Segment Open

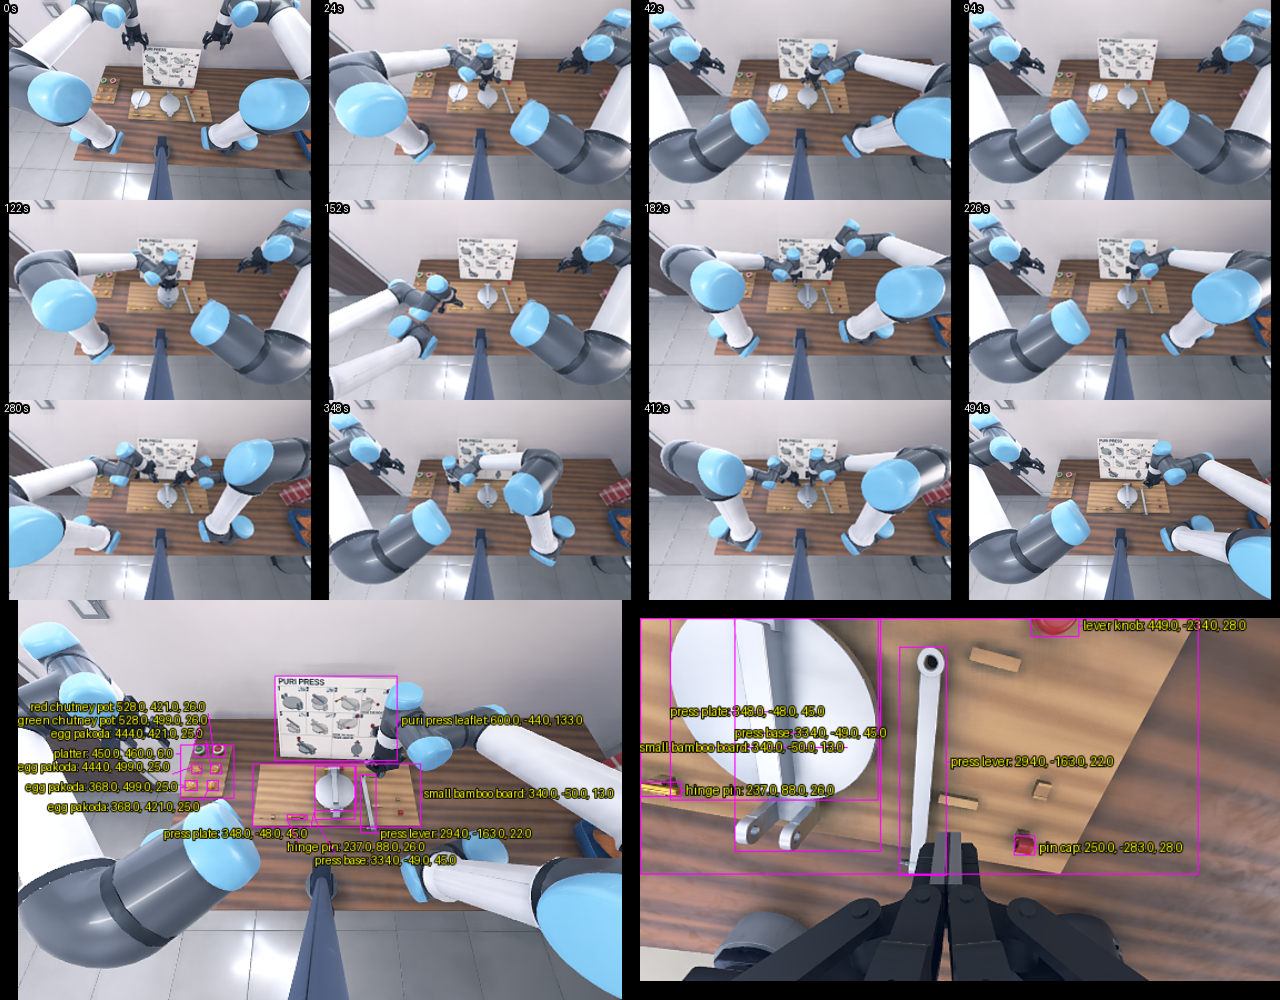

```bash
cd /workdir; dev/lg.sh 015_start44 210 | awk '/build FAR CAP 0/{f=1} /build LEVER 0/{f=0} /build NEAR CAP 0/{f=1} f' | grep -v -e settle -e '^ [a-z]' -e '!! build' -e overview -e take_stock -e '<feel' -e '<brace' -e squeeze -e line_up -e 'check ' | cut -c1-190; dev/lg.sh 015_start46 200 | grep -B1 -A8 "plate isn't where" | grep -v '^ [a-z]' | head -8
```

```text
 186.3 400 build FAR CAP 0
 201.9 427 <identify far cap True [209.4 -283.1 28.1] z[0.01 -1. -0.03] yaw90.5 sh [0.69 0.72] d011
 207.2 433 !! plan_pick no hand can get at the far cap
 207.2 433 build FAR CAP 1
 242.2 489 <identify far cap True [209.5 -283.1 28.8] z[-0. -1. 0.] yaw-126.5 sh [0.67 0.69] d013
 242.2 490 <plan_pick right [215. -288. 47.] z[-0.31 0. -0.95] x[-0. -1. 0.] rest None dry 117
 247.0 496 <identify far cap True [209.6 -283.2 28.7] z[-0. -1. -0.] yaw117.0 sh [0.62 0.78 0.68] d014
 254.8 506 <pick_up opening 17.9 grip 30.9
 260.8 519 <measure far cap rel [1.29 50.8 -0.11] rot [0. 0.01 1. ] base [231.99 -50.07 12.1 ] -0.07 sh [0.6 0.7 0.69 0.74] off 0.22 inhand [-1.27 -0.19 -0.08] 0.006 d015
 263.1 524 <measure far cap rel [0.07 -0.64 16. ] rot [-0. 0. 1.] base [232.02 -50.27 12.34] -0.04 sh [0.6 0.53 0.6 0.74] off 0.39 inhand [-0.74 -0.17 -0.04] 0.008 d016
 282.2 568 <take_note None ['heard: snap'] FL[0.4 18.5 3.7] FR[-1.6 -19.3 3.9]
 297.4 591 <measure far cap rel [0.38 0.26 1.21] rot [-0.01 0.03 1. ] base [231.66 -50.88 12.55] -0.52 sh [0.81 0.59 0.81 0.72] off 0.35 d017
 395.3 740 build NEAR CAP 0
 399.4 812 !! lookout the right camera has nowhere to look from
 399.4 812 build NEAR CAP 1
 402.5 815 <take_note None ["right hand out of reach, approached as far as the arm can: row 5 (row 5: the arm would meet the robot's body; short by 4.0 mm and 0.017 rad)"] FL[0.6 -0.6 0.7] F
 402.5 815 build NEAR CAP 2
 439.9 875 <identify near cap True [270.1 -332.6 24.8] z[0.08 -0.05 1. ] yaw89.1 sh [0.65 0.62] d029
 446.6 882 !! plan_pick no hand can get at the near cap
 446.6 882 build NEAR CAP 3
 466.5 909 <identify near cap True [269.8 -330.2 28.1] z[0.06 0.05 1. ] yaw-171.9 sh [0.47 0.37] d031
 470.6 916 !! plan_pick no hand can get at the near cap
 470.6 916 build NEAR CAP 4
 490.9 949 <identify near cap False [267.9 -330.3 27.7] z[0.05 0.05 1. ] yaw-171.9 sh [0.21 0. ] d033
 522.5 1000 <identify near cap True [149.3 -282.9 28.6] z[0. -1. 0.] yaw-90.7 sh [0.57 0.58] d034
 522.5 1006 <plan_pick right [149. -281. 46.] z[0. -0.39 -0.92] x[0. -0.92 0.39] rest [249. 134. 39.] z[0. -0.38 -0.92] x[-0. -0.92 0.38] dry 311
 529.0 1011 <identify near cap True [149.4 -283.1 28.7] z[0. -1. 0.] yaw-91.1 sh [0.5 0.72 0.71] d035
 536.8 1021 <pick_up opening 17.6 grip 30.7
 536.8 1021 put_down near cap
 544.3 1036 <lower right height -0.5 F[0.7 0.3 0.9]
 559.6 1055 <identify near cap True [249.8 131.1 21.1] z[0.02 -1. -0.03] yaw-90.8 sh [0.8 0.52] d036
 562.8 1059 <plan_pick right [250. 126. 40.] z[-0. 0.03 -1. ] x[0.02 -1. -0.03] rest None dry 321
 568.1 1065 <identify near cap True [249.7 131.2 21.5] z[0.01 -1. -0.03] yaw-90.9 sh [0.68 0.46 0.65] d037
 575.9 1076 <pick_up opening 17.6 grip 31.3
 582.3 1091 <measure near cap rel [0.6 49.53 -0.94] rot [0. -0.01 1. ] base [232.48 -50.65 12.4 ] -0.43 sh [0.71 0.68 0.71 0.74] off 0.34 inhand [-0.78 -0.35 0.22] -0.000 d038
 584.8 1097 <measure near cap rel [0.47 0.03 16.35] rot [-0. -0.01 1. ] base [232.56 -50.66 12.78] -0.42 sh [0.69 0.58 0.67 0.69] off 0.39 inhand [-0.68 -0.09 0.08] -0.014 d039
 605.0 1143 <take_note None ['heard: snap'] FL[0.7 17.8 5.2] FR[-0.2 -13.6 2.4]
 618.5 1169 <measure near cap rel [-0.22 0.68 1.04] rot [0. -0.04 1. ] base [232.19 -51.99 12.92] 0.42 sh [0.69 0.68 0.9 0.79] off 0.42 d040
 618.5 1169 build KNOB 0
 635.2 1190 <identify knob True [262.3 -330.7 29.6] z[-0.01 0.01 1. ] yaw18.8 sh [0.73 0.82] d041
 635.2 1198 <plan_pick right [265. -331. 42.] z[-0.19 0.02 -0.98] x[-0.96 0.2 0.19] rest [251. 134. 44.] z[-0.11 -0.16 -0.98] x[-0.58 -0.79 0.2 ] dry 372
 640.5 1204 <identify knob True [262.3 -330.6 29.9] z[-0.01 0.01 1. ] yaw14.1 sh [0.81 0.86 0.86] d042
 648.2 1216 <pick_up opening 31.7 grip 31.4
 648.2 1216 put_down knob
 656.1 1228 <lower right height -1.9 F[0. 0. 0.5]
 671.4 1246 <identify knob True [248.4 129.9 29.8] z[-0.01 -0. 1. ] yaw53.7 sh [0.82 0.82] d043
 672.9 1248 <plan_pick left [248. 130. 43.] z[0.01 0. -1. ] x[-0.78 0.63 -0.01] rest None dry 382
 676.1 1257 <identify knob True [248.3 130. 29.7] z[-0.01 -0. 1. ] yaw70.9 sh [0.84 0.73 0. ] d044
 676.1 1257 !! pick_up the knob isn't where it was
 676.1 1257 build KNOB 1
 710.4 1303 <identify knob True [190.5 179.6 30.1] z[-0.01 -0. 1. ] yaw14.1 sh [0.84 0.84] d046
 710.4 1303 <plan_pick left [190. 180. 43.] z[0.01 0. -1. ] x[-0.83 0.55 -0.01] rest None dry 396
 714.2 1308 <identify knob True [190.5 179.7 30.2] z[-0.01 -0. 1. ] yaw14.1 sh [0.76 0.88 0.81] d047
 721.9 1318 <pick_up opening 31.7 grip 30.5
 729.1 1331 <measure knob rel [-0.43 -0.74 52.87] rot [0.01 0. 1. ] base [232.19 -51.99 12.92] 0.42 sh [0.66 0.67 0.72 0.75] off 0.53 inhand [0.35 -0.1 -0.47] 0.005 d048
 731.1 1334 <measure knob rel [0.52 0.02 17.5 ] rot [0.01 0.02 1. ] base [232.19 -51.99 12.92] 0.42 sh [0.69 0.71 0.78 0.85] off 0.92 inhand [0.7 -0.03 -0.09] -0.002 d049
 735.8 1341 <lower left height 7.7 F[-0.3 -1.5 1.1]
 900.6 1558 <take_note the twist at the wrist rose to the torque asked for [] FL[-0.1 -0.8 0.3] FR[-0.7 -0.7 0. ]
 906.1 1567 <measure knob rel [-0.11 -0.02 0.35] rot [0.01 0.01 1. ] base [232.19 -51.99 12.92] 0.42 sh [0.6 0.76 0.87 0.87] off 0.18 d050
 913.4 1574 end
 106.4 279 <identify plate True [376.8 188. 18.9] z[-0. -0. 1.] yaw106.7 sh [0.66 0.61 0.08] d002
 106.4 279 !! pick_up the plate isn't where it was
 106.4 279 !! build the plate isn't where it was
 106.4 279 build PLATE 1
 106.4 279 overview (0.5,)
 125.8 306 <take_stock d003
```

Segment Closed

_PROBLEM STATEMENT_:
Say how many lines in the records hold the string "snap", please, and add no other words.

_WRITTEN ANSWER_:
2